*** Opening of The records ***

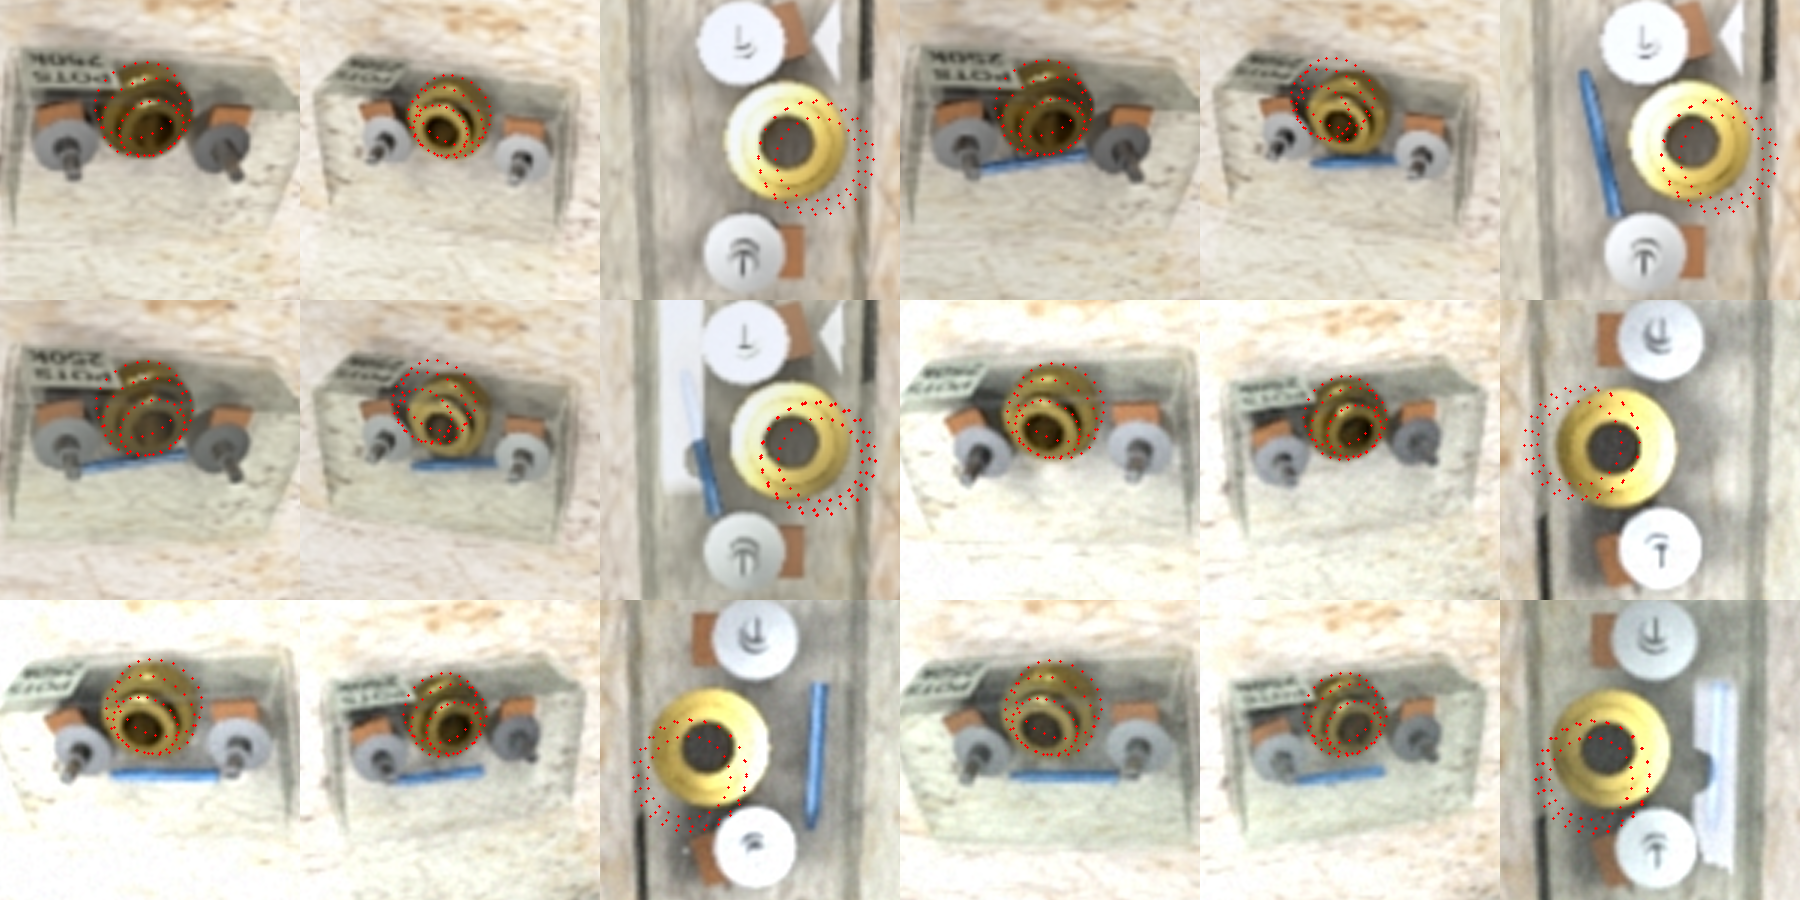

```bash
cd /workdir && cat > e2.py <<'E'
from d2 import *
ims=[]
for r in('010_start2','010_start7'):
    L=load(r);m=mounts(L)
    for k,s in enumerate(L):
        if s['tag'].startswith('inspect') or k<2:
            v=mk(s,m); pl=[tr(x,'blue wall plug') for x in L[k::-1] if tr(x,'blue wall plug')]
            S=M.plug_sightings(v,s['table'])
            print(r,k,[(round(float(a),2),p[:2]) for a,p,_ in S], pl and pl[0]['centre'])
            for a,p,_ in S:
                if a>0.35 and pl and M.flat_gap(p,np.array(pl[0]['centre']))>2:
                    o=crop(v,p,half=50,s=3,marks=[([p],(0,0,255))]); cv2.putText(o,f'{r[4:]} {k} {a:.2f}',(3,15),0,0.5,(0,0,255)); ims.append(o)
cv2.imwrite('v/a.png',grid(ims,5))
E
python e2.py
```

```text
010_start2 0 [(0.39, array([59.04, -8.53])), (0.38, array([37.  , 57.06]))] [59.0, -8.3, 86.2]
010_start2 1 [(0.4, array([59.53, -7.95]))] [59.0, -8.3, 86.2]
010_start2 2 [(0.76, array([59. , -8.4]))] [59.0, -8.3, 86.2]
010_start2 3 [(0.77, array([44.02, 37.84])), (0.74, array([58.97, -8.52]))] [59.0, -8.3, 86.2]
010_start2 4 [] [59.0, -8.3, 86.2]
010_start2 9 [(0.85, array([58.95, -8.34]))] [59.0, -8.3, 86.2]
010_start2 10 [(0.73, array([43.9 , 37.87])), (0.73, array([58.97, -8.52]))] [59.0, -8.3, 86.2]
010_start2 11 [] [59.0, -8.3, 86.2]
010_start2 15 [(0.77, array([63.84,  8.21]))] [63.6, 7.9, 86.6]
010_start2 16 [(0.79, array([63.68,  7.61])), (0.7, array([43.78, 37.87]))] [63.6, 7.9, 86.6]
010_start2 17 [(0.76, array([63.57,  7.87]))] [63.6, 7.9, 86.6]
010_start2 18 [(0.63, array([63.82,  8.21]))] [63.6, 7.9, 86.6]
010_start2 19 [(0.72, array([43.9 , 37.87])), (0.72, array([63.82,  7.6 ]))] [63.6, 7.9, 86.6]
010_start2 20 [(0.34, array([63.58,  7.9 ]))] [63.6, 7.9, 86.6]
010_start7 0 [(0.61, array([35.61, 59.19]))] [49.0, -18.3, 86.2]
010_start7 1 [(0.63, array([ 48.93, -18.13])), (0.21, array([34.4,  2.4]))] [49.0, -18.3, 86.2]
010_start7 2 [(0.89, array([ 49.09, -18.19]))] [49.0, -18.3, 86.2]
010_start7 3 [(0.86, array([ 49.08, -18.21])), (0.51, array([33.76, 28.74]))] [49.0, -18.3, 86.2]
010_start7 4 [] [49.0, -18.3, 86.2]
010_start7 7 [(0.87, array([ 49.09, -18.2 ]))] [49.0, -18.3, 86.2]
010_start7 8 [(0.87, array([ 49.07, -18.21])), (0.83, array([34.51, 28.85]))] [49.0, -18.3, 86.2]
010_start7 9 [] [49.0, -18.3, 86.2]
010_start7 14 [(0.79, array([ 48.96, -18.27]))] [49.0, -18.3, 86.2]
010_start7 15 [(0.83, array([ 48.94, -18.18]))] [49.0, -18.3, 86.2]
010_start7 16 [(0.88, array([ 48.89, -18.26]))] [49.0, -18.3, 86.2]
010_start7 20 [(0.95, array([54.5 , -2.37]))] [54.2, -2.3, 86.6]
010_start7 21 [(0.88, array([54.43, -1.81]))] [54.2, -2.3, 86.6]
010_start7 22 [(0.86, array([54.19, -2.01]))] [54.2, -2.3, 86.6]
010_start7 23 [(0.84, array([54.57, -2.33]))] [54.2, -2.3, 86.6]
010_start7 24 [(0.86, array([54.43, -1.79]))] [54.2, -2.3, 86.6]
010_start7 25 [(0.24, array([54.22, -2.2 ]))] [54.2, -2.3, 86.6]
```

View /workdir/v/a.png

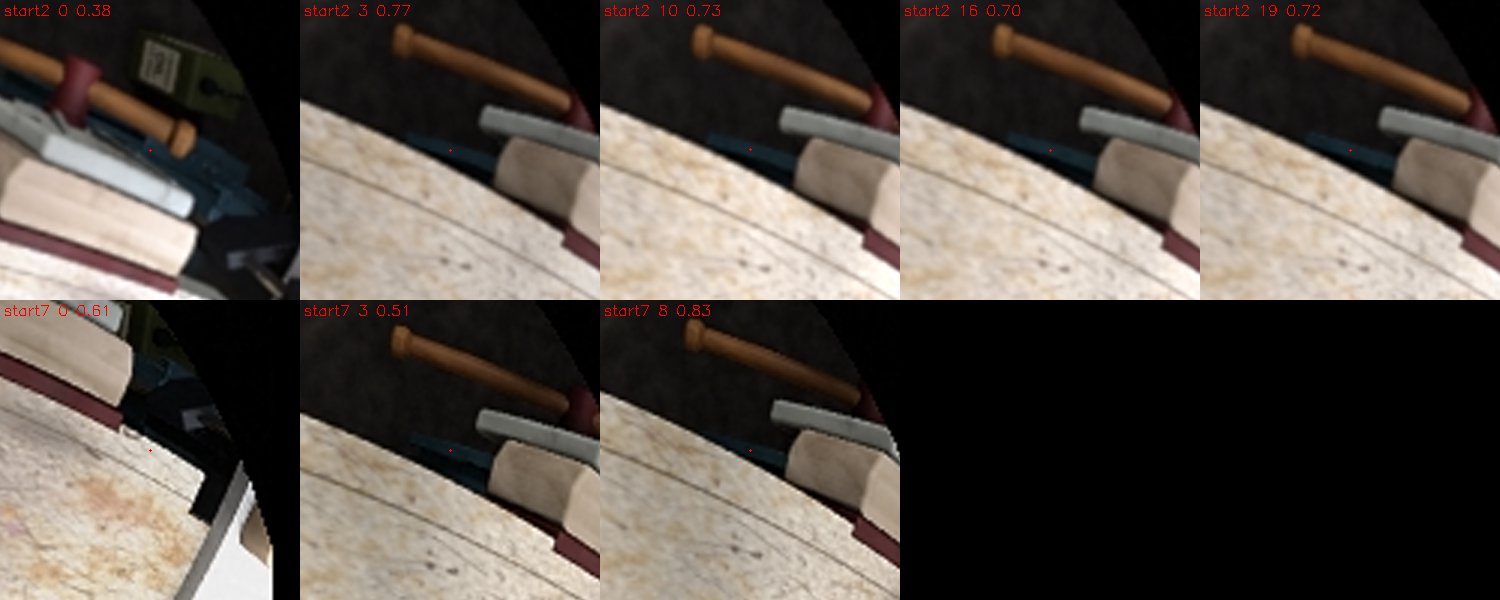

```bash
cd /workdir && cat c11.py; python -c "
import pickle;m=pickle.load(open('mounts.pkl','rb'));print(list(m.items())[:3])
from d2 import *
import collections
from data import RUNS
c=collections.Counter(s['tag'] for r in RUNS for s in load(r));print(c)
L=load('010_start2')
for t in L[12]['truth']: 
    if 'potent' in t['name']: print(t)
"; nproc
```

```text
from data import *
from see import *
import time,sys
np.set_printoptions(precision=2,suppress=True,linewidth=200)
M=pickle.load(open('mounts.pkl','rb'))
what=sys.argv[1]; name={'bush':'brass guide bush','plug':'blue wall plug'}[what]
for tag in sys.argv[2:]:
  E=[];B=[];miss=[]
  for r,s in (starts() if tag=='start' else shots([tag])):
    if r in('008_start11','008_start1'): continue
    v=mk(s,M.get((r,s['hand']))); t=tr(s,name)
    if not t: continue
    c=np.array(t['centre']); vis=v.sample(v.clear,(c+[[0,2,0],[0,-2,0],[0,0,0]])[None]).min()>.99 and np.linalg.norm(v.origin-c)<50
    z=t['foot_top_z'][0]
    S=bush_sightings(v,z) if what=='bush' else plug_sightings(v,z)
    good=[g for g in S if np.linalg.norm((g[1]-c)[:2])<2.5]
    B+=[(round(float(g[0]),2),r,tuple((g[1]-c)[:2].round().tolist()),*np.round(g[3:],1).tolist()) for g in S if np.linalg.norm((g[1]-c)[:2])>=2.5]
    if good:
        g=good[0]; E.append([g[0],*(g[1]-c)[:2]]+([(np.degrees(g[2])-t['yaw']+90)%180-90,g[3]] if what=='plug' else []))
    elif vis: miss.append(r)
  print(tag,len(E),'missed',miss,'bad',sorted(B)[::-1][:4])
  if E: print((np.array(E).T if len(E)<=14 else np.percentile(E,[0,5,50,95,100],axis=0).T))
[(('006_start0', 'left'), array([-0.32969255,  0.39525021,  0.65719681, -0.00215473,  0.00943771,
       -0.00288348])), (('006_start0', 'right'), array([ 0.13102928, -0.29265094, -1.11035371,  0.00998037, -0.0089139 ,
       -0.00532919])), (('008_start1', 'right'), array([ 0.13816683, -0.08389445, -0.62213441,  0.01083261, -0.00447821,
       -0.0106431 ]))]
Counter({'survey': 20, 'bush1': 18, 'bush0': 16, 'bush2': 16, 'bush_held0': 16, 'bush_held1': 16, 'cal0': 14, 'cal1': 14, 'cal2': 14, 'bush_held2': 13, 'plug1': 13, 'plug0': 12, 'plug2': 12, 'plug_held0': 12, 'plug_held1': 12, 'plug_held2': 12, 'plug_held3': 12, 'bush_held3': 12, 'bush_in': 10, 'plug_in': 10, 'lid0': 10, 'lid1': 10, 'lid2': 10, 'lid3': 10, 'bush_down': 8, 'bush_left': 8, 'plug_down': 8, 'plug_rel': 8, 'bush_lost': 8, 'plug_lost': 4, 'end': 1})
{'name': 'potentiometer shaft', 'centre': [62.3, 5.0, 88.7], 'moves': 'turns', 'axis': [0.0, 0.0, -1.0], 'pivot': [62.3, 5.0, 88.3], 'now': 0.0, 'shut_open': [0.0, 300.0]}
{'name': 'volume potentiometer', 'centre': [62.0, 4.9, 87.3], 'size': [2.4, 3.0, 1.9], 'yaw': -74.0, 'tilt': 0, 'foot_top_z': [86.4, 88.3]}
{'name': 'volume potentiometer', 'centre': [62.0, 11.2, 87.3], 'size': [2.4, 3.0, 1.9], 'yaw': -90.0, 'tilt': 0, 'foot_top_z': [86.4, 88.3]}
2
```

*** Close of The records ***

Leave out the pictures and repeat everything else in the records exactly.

```bash
cd /workdir && cat > e2.py <<'E'
from d2 import *
ims=[]
for r in('010_start2','010_start7'):
    L=load(r);m=mounts(L)
    for k,s in enumerate(L):
        if s['tag'].startswith('inspect') or k<2:
            v=mk(s,m); pl=[tr(x,'blue wall plug') for x in L[k::-1] if tr(x,'blue wall plug')]
            S=M.plug_sightings(v,s['table'])
            print(r,k,[(round(float(a),2),p[:2]) for a,p,_ in S], pl and pl[0]['centre'])
            for a,p,_ in S:
                if a>0.35 and pl and M.flat_gap(p,np.array(pl[0]['centre']))>2:
                    o=crop(v,p,half=50,s=3,marks=[([p],(0,0,255))]); cv2.putText(o,f'{r[4:]} {k} {a:.2f}',(3,15),0,0.5,(0,0,255)); ims.append(o)
cv2.imwrite('v/a.png',grid(ims,5))
E
python e2.py
```

```text
010_start2 0 [(0.39, array([59.04, -8.53])), (0.38, array([37.  , 57.06]))] [59.0, -8.3, 86.2]
010_start2 1 [(0.4, array([59.53, -7.95]))] [59.0, -8.3, 86.2]
010_start2 2 [(0.76, array([59. , -8.4]))] [59.0, -8.3, 86.2]
010_start2 3 [(0.77, array([44.02, 37.84])), (0.74, array([58.97, -8.52]))] [59.0, -8.3, 86.2]
010_start2 4 [] [59.0, -8.3, 86.2]
010_start2 9 [(0.85, array([58.95, -8.34]))] [59.0, -8.3, 86.2]
010_start2 10 [(0.73, array([43.9 , 37.87])), (0.73, array([58.97, -8.52]))] [59.0, -8.3, 86.2]
010_start2 11 [] [59.0, -8.3, 86.2]
010_start2 15 [(0.77, array([63.84,  8.21]))] [63.6, 7.9, 86.6]
010_start2 16 [(0.79, array([63.68,  7.61])), (0.7, array([43.78, 37.87]))] [63.6, 7.9, 86.6]
010_start2 17 [(0.76, array([63.57,  7.87]))] [63.6, 7.9, 86.6]
010_start2 18 [(0.63, array([63.82,  8.21]))] [63.6, 7.9, 86.6]
010_start2 19 [(0.72, array([43.9 , 37.87])), (0.72, array([63.82,  7.6 ]))] [63.6, 7.9, 86.6]
010_start2 20 [(0.34, array([63.58,  7.9 ]))] [63.6, 7.9, 86.6]
010_start7 0 [(0.61, array([35.61, 59.19]))] [49.0, -18.3, 86.2]
010_start7 1 [(0.63, array([ 48.93, -18.13])), (0.21, array([34.4,  2.4]))] [49.0, -18.3, 86.2]
010_start7 2 [(0.89, array([ 49.09, -18.19]))] [49.0, -18.3, 86.2]
010_start7 3 [(0.86, array([ 49.08, -18.21])), (0.51, array([33.76, 28.74]))] [49.0, -18.3, 86.2]
010_start7 4 [] [49.0, -18.3, 86.2]
010_start7 7 [(0.87, array([ 49.09, -18.2 ]))] [49.0, -18.3, 86.2]
010_start7 8 [(0.87, array([ 49.07, -18.21])), (0.83, array([34.51, 28.85]))] [49.0, -18.3, 86.2]
010_start7 9 [] [49.0, -18.3, 86.2]
010_start7 14 [(0.79, array([ 48.96, -18.27]))] [49.0, -18.3, 86.2]
010_start7 15 [(0.83, array([ 48.94, -18.18]))] [49.0, -18.3, 86.2]
010_start7 16 [(0.88, array([ 48.89, -18.26]))] [49.0, -18.3, 86.2]
010_start7 20 [(0.95, array([54.5 , -2.37]))] [54.2, -2.3, 86.6]
010_start7 21 [(0.88, array([54.43, -1.81]))] [54.2, -2.3, 86.6]
010_start7 22 [(0.86, array([54.19, -2.01]))] [54.2, -2.3, 86.6]
010_start7 23 [(0.84, array([54.57, -2.33]))] [54.2, -2.3, 86.6]
010_start7 24 [(0.86, array([54.43, -1.79]))] [54.2, -2.3, 86.6]
010_start7 25 [(0.24, array([54.22, -2.2 ]))] [54.2, -2.3, 86.6]
```

View /workdir/v/a.png


```bash
cd /workdir && cat c11.py; python -c "
import pickle;m=pickle.load(open('mounts.pkl','rb'));print(list(m.items())[:3])
from d2 import *
import collections
from data import RUNS
c=collections.Counter(s['tag'] for r in RUNS for s in load(r));print(c)
L=load('010_start2')
for t in L[12]['truth']: 
    if 'potent' in t['name']: print(t)
"; nproc
```

```text
from data import *
from see import *
import time,sys
np.set_printoptions(precision=2,suppress=True,linewidth=200)
M=pickle.load(open('mounts.pkl','rb'))
what=sys.argv[1]; name={'bush':'brass guide bush','plug':'blue wall plug'}[what]
for tag in sys.argv[2:]:
  E=[];B=[];miss=[]
  for r,s in (starts() if tag=='start' else shots([tag])):
    if r in('008_start11','008_start1'): continue
    v=mk(s,M.get((r,s['hand']))); t=tr(s,name)
    if not t: continue
    c=np.array(t['centre']); vis=v.sample(v.clear,(c+[[0,2,0],[0,-2,0],[0,0,0]])[None]).min()>.99 and np.linalg.norm(v.origin-c)<50
    z=t['foot_top_z'][0]
    S=bush_sightings(v,z) if what=='bush' else plug_sightings(v,z)
    good=[g for g in S if np.linalg.norm((g[1]-c)[:2])<2.5]
    B+=[(round(float(g[0]),2),r,tuple((g[1]-c)[:2].round().tolist()),*np.round(g[3:],1).tolist()) for g in S if np.linalg.norm((g[1]-c)[:2])>=2.5]
    if good:
        g=good[0]; E.append([g[0],*(g[1]-c)[:2]]+([(np.degrees(g[2])-t['yaw']+90)%180-90,g[3]] if what=='plug' else []))
    elif vis: miss.append(r)
  print(tag,len(E),'missed',miss,'bad',sorted(B)[::-1][:4])
  if E: print((np.array(E).T if len(E)<=14 else np.percentile(E,[0,5,50,95,100],axis=0).T))
[(('006_start0', 'left'), array([-0.32969255,  0.39525021,  0.65719681, -0.00215473,  0.00943771,
       -0.00288348])), (('006_start0', 'right'), array([ 0.13102928, -0.29265094, -1.11035371,  0.00998037, -0.0089139 ,
       -0.00532919])), (('008_start1', 'right'), array([ 0.13816683, -0.08389445, -0.62213441,  0.01083261, -0.00447821,
       -0.0106431 ]))]
Counter({'survey': 20, 'bush1': 18, 'bush0': 16, 'bush2': 16, 'bush_held0': 16, 'bush_held1': 16, 'cal0': 14, 'cal1': 14, 'cal2': 14, 'bush_held2': 13, 'plug1': 13, 'plug0': 12, 'plug2': 12, 'plug_held0': 12, 'plug_held1': 12, 'plug_held2': 12, 'plug_held3': 12, 'bush_held3': 12, 'bush_in': 10, 'plug_in': 10, 'lid0': 10, 'lid1': 10, 'lid2': 10, 'lid3': 10, 'bush_down': 8, 'bush_left': 8, 'plug_down': 8, 'plug_rel': 8, 'bush_lost': 8, 'plug_lost': 4, 'end': 1})
{'name': 'potentiometer shaft', 'centre': [62.3, 5.0, 88.7], 'moves': 'turns', 'axis': [0.0, 0.0, -1.0], 'pivot': [62.3, 5.0, 88.3], 'now': 0.0, 'shut_open': [0.0, 300.0]}
{'name': 'volume potentiometer', 'centre': [62.0, 4.9, 87.3], 'size': [2.4, 3.0, 1.9], 'yaw': -74.0, 'tilt': 0, 'foot_top_z': [86.4, 88.3]}
{'name': 'volume potentiometer', 'centre': [62.0, 11.2, 87.3], 'size': [2.4, 3.0, 1.9], 'yaw': -90.0, 'tilt': 0, 'foot_top_z': [86.4, 88.3]}
2
```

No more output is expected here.